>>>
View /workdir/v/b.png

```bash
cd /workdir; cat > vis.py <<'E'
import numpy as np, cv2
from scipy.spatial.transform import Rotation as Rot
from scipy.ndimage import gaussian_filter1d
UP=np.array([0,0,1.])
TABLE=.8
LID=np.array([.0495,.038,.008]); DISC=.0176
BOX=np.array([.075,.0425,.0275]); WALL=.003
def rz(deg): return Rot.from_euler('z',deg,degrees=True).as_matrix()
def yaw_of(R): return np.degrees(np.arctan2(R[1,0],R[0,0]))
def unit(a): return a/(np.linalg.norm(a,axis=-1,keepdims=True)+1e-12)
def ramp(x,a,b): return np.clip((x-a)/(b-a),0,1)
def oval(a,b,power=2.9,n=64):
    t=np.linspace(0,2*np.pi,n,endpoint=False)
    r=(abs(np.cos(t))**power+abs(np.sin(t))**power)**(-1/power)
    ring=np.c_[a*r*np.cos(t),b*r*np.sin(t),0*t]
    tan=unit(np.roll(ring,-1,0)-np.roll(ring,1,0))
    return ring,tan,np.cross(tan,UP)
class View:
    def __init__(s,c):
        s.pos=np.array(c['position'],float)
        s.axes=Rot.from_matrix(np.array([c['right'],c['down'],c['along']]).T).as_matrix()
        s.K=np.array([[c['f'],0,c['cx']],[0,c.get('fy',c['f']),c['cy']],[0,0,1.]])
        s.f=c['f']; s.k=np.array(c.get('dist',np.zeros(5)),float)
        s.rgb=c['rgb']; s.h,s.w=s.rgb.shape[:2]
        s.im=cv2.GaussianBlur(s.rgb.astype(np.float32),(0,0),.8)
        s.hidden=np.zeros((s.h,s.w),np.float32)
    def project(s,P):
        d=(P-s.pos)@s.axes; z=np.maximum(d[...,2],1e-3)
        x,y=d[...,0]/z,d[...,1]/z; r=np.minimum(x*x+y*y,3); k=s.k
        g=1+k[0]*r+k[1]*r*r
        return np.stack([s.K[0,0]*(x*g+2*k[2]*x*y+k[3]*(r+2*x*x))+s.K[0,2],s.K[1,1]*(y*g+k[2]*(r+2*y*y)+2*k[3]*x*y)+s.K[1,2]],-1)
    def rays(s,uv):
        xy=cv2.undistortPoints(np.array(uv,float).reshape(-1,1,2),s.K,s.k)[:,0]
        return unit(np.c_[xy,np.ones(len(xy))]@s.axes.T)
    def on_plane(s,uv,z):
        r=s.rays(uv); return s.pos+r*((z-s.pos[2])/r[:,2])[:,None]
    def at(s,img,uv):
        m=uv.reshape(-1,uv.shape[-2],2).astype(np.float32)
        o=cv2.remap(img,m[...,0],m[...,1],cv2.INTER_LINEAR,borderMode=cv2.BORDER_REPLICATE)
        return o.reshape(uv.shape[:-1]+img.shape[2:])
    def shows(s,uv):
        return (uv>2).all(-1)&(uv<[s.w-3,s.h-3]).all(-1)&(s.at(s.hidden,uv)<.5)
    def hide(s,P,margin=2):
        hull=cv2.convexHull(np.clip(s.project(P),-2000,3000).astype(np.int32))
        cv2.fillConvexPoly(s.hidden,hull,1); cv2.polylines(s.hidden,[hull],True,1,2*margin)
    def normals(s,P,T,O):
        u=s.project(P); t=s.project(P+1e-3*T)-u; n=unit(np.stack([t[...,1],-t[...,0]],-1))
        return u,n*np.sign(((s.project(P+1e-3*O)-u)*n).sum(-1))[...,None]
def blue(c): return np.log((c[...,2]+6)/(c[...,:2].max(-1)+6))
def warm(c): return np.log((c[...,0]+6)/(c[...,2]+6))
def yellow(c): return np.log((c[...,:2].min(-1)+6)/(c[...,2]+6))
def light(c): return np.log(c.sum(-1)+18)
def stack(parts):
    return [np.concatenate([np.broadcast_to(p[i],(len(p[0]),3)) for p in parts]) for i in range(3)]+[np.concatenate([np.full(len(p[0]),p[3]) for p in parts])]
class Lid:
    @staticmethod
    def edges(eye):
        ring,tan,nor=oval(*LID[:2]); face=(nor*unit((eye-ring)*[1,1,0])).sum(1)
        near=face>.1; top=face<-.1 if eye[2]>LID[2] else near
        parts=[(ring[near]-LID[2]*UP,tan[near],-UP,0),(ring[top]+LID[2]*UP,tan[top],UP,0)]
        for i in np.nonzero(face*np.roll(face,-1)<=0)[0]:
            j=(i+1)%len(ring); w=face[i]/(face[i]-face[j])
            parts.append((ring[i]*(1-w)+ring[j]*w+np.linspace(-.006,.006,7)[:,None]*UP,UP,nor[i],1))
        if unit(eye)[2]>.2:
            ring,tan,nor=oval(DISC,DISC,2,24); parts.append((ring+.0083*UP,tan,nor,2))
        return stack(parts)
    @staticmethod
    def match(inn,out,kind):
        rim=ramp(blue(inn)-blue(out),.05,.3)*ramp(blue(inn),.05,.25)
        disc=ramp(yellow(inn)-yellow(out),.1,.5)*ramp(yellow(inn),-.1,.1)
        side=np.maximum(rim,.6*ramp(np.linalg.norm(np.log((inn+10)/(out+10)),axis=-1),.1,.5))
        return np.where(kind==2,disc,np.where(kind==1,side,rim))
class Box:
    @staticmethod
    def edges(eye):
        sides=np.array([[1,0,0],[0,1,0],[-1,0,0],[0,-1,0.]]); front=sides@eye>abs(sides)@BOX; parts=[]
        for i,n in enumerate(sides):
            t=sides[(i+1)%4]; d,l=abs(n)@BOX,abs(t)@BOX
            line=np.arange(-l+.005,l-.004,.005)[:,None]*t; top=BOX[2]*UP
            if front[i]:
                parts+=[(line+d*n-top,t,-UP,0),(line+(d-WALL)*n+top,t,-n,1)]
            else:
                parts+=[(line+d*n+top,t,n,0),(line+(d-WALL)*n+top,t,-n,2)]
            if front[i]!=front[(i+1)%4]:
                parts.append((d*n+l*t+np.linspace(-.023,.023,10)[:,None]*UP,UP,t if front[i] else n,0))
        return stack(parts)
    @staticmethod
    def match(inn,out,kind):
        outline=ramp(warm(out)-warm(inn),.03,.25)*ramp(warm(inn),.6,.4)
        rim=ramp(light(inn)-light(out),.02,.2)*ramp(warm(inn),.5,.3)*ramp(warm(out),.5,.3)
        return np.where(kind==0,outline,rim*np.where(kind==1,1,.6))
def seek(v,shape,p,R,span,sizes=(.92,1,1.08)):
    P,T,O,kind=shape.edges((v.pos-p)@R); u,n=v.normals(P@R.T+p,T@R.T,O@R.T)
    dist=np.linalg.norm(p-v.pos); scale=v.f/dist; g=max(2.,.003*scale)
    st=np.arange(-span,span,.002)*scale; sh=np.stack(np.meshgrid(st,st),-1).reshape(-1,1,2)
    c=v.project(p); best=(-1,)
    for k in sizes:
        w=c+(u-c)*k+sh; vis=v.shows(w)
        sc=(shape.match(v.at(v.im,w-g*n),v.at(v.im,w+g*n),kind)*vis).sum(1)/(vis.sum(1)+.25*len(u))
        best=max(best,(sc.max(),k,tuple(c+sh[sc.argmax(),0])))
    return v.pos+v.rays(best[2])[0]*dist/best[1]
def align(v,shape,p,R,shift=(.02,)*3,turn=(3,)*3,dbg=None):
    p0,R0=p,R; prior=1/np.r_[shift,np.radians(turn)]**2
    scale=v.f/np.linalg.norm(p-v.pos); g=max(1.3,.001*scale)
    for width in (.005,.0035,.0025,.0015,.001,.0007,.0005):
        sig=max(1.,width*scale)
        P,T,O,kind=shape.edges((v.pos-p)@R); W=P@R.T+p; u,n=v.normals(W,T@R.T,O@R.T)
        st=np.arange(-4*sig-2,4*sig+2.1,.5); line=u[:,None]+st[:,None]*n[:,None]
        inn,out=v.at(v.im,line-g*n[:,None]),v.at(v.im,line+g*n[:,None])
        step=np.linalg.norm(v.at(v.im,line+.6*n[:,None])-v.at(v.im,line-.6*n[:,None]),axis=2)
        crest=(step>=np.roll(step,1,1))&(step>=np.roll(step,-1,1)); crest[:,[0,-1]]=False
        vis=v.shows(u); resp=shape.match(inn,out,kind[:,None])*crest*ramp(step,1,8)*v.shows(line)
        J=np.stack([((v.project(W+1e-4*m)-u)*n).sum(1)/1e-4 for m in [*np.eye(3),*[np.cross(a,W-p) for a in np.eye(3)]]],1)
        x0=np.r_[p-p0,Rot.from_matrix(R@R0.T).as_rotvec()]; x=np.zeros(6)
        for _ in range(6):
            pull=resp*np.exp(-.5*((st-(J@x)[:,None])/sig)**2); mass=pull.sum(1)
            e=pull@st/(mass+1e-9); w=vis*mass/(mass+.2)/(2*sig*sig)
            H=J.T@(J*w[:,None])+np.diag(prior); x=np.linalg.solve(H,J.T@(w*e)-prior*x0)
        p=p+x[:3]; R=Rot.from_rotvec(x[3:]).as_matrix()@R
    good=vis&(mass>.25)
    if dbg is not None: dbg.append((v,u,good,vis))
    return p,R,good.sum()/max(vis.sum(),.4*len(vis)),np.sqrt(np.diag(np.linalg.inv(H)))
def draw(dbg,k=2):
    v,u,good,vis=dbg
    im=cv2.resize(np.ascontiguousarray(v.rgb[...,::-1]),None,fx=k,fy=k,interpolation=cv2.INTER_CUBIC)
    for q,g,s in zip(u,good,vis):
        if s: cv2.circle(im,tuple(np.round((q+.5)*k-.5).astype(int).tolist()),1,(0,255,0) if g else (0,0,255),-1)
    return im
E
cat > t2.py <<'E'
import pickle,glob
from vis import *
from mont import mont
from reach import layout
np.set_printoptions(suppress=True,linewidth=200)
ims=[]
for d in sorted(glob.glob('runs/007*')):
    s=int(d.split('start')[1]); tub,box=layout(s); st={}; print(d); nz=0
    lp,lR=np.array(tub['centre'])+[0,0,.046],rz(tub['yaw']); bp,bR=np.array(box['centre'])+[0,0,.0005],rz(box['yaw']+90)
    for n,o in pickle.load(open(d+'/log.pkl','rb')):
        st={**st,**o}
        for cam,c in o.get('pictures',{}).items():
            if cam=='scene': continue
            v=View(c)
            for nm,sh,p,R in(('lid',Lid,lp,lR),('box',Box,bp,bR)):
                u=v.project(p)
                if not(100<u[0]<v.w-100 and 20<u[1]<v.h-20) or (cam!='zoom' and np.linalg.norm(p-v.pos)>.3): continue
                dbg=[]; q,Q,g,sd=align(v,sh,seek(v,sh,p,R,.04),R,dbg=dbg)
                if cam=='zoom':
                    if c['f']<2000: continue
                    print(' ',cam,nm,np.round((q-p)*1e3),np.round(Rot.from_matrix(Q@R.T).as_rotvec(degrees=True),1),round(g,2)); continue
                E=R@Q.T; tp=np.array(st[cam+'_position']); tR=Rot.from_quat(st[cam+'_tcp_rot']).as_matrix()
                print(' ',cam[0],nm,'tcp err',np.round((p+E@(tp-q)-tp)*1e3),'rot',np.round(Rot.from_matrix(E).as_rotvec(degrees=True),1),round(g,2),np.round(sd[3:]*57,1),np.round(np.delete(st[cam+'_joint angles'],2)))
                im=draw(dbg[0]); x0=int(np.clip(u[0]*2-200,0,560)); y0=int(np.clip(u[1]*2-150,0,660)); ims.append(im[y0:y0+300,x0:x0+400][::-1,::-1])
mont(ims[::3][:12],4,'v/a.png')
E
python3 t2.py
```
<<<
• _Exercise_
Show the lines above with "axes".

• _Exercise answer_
        s.axes=Rot.from_matrix(np.array([c['right'],c['down'],c['along']]).T).as_matrix()
        d=(P-s.pos)@s.axes; z=np.maximum(d[...,2],1e-3)
        return unit(np.c_[xy,np.ones(len(xy))]@s.axes.T)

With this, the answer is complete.